There was once I went for a job interview, after having 2 kids. I cannot remember what job post it was but it should have been a 9-6 job around the desk doing sales over the phone of a telemarketer of some sort.
As a sat in the room facing the interviewer who’s face I cannot even recall, I do remember her asking me a series of questions, for non of those questions were about my past job experience or anything directly job related. It was however, questions on my life. She sat there asking me, if my child were to be sick, do I need to take urgent leave to bring them see a doctor, do I need to take leave to stay home and look after my kids and so on.
I only know I felt helpless and dumb founded at that moment. Paralysed in the chair speechless. I felt I was being put down, for being a parent. I had never thought having kids and to look after my kids was would ever come up in a job interview as a qualifying question. To me, looking after my children and being there for them, is what parents do.

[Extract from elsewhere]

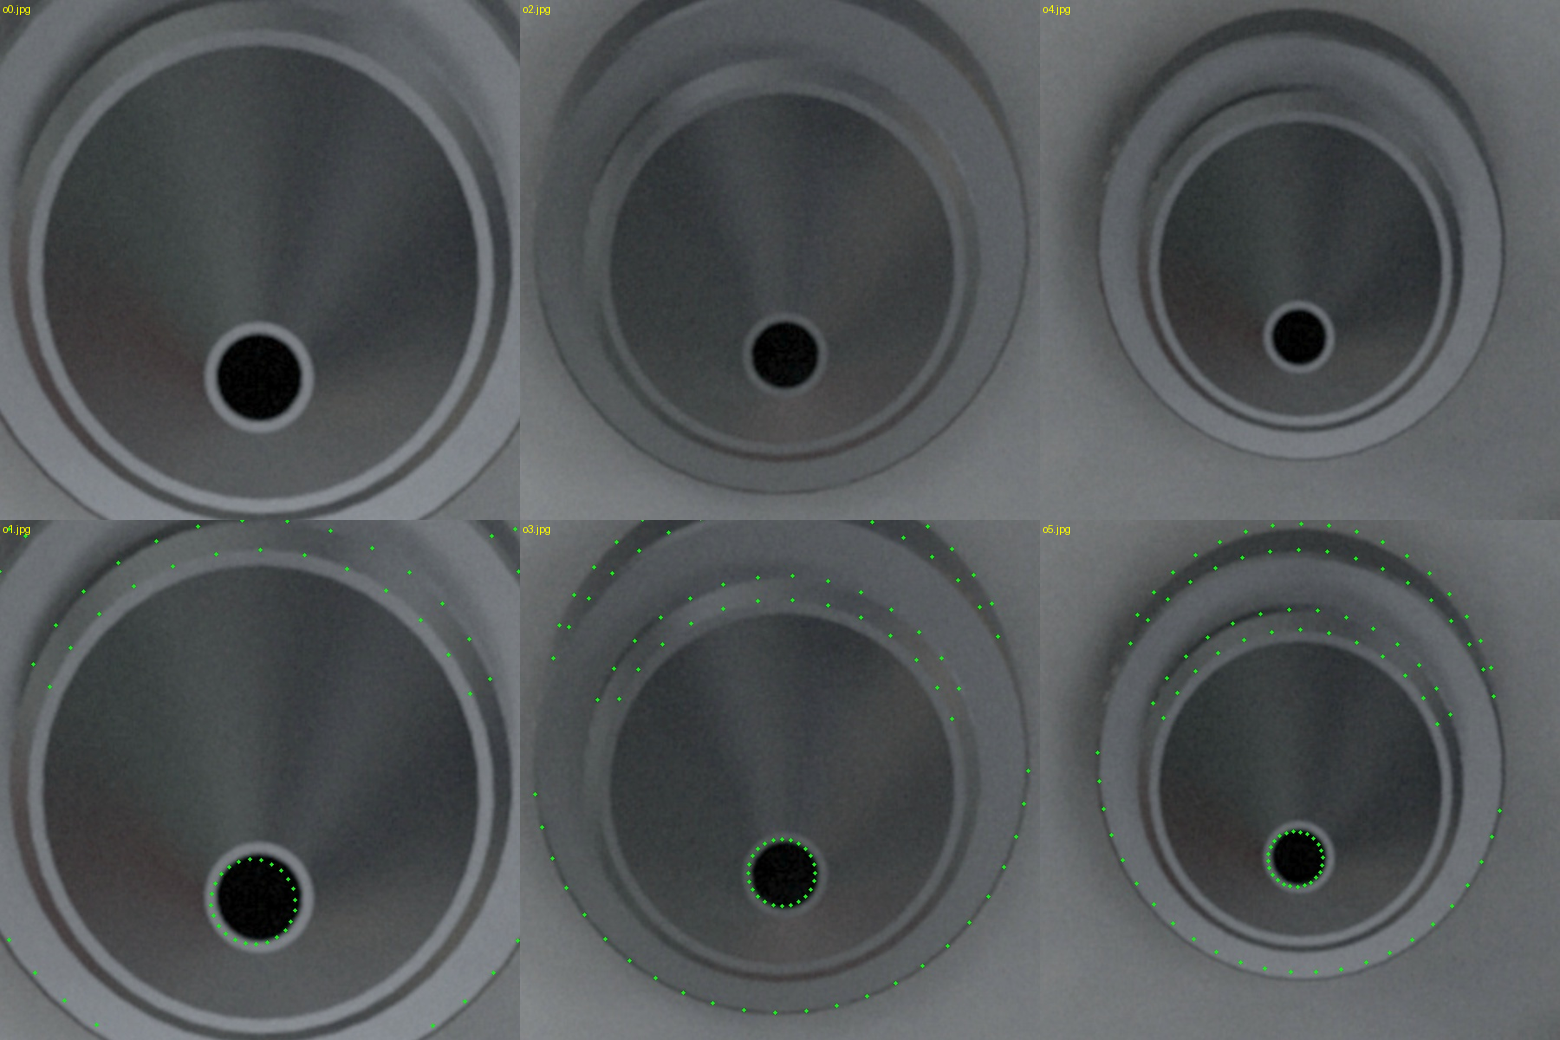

Even years later, till this day, I still remember those questions, and instead of being hired for job ability and suitability, I was disqualified for being a parent. It did feel discriminating, and hurtful, especially when it came from another woman. Working is as important for me just as my kids. It there are times I need to work long hours due to a deadline, I never thought it was a fault to take leave to look after my sick child.
I needed a job, badly, but now I was glad I wasn’t “qualified” for I am able to see it in another perspective, as it will be a place that wasn’t suitable for me for long, and instead the next job interview will be better. Thou it is easy for me to say now as I have passed that event, it wasn’t when it happened, so it is okay to cry over it and feel desperately trying to please and convince them, for being able to work and to feed your family is also part of being responsible and part of looking after them.
I am sure I had felt upset and defeated, when you know you are desperate for a job, it meant that st that point getting an interview wasn’t easy too, so just keep trying, is there are bad ones, have faith, the next one will be better, and try hard enough, it usually does. Though I felt alone at that time, but if you are reading this, you now know you aren’t.